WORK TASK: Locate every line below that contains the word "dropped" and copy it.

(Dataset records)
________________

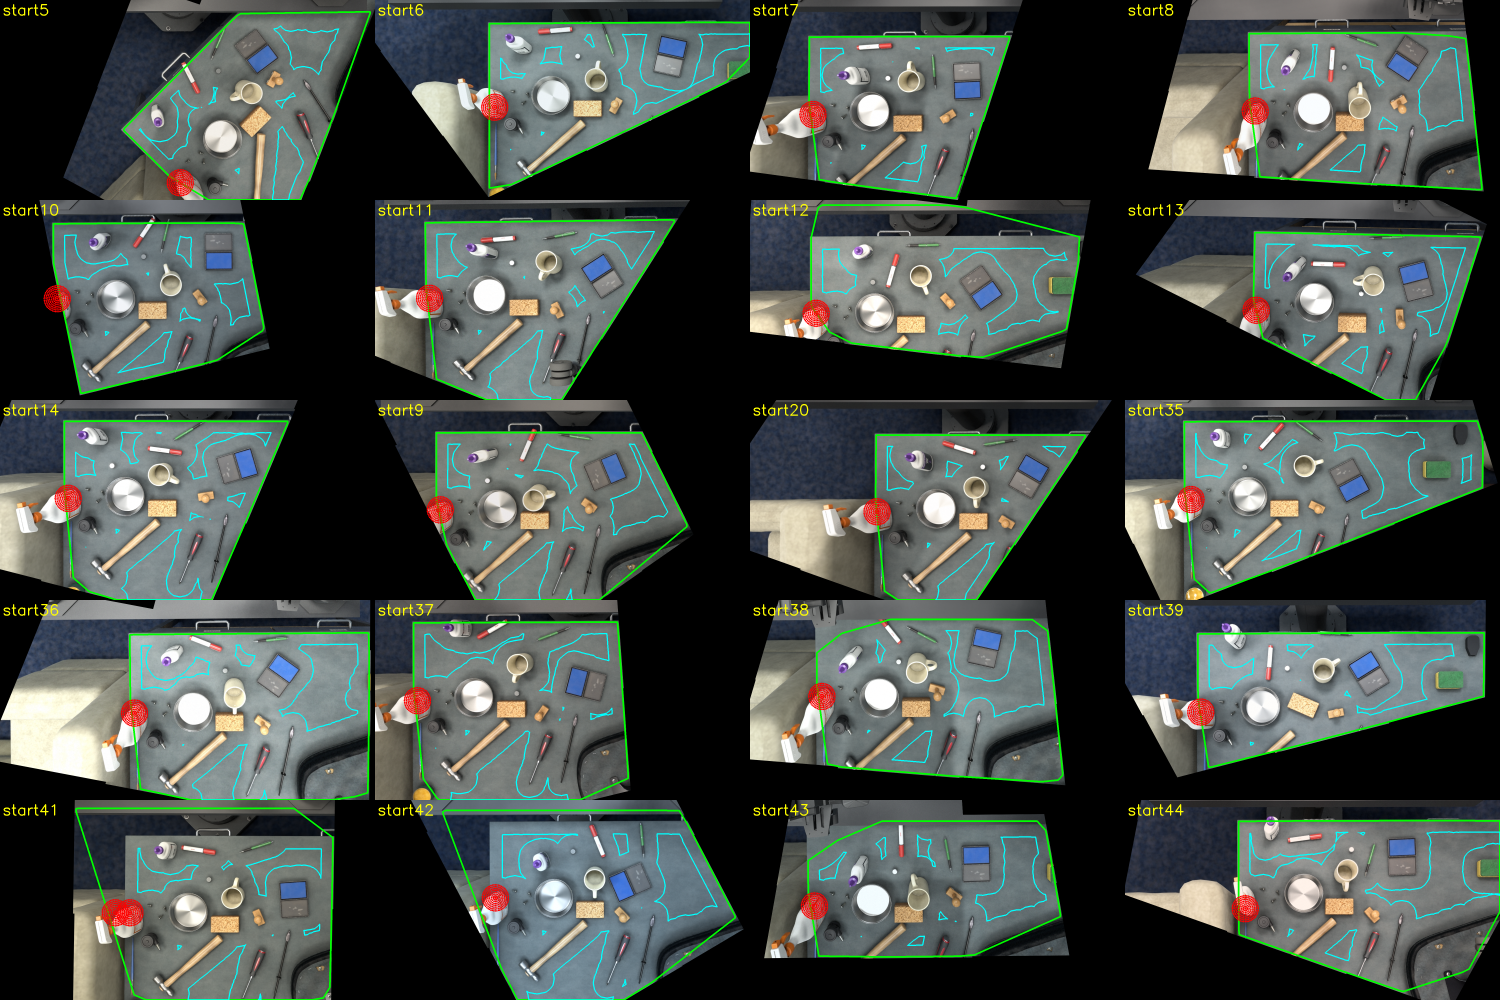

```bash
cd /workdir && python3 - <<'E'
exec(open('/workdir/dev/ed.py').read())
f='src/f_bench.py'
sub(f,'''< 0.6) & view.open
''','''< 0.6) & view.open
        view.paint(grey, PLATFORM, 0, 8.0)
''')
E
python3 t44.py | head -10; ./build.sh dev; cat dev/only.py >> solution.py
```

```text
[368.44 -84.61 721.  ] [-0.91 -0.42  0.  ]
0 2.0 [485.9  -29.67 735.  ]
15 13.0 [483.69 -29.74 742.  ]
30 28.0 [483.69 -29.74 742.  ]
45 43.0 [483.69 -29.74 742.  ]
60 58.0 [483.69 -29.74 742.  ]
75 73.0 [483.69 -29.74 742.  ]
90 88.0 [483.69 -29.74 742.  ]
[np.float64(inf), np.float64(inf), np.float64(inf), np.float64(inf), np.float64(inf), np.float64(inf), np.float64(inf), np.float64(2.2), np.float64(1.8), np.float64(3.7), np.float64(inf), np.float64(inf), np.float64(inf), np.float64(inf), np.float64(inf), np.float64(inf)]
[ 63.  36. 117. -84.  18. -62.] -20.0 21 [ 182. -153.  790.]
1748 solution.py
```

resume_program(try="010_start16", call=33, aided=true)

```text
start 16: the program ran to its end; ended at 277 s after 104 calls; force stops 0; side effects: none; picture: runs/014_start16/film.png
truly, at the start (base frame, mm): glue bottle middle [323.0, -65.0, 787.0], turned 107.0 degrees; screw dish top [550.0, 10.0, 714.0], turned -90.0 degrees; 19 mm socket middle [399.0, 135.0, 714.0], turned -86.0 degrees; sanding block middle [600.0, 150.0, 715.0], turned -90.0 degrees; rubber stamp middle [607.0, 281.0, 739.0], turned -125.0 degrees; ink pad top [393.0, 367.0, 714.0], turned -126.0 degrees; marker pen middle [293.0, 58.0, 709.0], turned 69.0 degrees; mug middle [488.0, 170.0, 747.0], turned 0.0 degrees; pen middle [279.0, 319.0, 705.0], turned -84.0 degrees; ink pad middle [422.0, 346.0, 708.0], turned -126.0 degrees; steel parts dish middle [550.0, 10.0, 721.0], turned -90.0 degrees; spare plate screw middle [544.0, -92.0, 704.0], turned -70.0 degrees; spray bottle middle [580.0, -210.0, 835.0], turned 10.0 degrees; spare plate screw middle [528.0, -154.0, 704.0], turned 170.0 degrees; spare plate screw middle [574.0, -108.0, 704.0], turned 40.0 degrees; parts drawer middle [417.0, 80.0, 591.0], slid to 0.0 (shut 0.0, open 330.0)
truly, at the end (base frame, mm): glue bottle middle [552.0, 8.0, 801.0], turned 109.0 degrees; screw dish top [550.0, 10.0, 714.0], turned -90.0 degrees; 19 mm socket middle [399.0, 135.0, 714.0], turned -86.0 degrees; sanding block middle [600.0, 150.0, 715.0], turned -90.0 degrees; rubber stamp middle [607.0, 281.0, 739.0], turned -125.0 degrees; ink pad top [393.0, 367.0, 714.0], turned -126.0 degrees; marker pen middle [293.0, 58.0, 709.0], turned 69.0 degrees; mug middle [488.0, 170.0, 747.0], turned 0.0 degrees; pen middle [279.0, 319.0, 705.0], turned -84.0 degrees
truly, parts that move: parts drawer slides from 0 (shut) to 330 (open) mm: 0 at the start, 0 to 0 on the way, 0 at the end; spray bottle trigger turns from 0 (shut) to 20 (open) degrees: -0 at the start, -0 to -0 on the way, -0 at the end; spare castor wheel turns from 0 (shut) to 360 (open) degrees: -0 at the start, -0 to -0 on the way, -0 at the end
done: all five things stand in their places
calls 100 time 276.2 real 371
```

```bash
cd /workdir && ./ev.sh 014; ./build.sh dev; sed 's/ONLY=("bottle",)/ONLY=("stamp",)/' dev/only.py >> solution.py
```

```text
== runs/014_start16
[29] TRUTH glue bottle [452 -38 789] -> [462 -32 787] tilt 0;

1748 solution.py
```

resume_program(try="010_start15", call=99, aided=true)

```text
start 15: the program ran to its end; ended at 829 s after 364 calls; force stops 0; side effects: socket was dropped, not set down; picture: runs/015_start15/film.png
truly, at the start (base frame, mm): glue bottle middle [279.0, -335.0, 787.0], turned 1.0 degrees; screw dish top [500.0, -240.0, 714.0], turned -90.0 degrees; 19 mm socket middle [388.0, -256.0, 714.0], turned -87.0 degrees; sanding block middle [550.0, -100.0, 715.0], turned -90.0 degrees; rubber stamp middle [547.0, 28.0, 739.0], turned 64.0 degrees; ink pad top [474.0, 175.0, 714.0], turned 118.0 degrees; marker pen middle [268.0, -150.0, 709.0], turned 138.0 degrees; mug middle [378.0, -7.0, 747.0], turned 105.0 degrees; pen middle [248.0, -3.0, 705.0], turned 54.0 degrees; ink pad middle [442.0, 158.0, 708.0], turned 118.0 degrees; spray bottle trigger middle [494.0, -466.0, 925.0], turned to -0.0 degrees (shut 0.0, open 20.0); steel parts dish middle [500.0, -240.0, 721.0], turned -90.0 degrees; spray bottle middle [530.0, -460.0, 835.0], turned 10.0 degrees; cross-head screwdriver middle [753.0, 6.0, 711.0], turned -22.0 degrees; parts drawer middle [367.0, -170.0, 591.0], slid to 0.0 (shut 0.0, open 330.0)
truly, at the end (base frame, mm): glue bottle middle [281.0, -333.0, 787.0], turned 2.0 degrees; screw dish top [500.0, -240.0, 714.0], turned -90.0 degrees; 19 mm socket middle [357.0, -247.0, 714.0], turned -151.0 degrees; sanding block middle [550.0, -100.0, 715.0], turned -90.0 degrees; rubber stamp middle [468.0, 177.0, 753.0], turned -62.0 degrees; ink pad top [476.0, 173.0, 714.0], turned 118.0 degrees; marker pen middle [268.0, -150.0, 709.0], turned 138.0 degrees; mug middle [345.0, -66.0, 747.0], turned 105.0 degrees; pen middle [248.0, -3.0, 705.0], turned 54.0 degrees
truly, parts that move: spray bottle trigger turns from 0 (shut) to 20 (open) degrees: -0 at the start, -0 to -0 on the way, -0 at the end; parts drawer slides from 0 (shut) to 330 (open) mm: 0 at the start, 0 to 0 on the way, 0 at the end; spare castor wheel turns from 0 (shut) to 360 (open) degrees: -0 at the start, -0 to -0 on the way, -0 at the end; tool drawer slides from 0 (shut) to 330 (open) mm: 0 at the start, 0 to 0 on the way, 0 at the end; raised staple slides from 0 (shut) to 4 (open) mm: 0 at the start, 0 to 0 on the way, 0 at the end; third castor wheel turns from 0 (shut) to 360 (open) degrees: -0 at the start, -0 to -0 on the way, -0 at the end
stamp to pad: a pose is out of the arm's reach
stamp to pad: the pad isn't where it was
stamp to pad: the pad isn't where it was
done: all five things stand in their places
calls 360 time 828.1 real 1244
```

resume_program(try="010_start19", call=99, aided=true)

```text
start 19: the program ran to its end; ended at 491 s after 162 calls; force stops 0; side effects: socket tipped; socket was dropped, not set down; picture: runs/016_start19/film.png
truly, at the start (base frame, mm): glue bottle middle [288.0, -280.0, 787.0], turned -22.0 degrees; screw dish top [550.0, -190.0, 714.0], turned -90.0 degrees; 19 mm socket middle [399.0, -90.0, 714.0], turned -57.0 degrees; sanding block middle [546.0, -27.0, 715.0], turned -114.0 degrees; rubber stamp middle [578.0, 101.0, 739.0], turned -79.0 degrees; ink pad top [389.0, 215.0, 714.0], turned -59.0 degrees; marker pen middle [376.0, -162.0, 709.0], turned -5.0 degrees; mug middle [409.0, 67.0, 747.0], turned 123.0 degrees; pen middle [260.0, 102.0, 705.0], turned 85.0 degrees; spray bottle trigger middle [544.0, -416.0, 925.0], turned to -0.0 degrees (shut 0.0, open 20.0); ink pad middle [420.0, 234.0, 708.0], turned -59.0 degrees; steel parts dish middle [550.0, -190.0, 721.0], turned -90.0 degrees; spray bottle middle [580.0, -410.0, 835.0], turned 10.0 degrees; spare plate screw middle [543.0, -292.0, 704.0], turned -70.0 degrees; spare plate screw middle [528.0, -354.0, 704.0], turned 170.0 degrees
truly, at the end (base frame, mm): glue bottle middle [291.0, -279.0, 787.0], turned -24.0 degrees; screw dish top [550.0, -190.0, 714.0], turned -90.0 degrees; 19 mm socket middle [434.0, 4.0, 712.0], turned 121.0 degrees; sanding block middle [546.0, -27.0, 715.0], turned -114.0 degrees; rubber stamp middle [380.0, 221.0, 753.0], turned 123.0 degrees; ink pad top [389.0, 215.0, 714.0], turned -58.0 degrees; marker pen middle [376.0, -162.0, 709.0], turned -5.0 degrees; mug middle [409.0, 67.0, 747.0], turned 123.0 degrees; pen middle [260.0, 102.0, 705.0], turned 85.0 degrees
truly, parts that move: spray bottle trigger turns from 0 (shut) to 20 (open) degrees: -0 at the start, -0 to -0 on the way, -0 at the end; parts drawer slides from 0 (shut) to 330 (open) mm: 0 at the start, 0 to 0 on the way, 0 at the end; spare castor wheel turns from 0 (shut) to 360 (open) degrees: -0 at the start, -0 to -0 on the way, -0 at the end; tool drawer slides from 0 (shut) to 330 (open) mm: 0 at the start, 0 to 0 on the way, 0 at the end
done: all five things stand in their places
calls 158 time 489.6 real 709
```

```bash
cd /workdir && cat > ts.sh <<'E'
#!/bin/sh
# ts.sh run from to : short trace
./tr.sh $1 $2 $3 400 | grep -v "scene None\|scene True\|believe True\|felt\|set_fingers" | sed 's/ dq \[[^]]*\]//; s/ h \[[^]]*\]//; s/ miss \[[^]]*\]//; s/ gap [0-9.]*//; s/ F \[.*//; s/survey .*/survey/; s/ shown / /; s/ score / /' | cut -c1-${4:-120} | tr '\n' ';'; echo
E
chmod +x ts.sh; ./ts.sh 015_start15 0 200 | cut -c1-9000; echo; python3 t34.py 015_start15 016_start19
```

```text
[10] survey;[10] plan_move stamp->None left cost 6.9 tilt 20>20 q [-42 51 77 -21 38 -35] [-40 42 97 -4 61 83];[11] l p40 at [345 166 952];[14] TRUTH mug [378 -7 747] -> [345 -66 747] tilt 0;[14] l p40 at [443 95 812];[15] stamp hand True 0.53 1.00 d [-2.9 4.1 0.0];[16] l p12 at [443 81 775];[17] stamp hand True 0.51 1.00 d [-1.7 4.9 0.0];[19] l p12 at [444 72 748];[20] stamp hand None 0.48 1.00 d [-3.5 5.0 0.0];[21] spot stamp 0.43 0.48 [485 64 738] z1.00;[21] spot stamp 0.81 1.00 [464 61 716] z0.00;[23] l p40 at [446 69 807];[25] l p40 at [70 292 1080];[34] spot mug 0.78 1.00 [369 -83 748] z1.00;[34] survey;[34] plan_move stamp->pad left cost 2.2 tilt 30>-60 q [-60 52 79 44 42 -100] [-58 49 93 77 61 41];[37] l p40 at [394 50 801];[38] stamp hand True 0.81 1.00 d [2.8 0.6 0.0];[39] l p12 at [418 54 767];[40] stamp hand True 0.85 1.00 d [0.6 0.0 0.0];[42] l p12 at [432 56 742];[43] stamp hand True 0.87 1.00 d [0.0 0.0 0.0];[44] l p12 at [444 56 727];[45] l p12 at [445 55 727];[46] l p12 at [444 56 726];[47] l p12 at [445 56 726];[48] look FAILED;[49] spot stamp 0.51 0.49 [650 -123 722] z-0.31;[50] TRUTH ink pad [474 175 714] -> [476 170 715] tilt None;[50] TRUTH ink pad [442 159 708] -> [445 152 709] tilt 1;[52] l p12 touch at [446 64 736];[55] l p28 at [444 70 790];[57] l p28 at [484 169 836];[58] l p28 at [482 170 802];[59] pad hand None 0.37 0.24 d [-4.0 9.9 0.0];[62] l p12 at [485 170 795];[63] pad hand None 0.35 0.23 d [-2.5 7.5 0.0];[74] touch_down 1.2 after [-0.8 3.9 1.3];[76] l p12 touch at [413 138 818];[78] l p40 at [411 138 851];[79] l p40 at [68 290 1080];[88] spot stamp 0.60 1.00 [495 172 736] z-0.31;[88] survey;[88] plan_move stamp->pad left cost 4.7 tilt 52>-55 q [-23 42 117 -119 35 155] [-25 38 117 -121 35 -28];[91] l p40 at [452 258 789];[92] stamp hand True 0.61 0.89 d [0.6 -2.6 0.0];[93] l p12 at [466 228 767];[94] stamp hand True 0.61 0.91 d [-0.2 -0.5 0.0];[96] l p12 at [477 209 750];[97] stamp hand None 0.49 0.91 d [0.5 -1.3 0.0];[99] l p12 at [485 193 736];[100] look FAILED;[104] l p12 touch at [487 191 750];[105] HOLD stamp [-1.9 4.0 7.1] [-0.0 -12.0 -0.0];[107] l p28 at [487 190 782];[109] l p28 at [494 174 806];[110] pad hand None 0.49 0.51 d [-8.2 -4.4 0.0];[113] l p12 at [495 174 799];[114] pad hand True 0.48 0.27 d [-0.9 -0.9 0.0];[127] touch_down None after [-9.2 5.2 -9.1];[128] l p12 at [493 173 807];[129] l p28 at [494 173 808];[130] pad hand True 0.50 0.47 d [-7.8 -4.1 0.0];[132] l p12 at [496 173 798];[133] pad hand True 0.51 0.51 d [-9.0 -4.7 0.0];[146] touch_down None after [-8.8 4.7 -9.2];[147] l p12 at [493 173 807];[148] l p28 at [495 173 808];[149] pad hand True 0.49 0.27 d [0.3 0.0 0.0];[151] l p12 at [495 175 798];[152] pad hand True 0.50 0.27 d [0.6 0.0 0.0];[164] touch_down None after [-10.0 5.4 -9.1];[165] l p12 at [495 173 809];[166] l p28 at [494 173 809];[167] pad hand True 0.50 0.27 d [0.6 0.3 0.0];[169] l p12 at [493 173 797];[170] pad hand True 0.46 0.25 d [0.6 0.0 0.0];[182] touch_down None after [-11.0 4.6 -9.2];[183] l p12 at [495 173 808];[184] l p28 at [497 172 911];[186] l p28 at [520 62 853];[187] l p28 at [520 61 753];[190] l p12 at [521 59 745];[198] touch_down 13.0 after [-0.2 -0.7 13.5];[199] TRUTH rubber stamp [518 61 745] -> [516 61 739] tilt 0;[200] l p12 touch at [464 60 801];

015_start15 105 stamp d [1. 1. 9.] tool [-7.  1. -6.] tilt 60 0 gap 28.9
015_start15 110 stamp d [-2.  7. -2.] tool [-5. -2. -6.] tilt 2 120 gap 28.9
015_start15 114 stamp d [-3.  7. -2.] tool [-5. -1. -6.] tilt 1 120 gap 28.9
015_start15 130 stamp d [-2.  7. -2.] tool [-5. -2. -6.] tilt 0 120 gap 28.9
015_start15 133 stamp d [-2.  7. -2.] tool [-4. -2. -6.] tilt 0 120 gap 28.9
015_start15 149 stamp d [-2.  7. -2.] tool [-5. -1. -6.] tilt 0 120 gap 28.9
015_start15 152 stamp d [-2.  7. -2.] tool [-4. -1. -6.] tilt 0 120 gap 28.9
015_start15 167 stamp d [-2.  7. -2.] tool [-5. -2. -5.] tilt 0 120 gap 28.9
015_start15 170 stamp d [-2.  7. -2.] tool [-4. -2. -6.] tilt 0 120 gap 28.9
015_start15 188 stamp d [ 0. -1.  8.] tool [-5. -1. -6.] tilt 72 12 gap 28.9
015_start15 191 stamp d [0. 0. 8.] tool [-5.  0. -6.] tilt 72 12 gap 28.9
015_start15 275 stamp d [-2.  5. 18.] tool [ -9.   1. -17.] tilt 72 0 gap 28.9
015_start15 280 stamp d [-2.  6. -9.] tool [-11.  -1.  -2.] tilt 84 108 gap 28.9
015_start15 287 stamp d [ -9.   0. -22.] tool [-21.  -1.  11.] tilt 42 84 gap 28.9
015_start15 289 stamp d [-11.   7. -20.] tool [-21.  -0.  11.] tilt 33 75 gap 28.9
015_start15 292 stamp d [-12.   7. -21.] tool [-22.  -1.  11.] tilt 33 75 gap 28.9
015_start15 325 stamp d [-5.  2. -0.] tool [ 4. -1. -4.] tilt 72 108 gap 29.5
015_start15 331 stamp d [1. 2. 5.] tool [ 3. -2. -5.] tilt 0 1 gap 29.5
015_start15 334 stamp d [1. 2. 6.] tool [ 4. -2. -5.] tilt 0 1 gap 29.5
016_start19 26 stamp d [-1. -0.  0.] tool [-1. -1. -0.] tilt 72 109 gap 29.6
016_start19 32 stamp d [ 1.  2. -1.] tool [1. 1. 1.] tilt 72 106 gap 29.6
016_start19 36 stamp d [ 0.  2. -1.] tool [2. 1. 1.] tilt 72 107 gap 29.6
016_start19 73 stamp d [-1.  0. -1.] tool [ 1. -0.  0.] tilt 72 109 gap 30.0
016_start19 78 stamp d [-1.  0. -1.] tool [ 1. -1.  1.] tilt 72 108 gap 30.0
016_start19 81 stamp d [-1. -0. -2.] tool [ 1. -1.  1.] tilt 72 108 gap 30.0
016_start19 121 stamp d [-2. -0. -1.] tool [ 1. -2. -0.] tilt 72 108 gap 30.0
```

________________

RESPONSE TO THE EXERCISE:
start 15: the program ran to its end; ended at 829 s after 364 calls; force stops 0; side effects: socket was dropped, not set down; picture: runs/015_start15/film.png
start 19: the program ran to its end; ended at 491 s after 162 calls; force stops 0; side effects: socket tipped; socket was dropped, not set down; picture: runs/016_start19/film.png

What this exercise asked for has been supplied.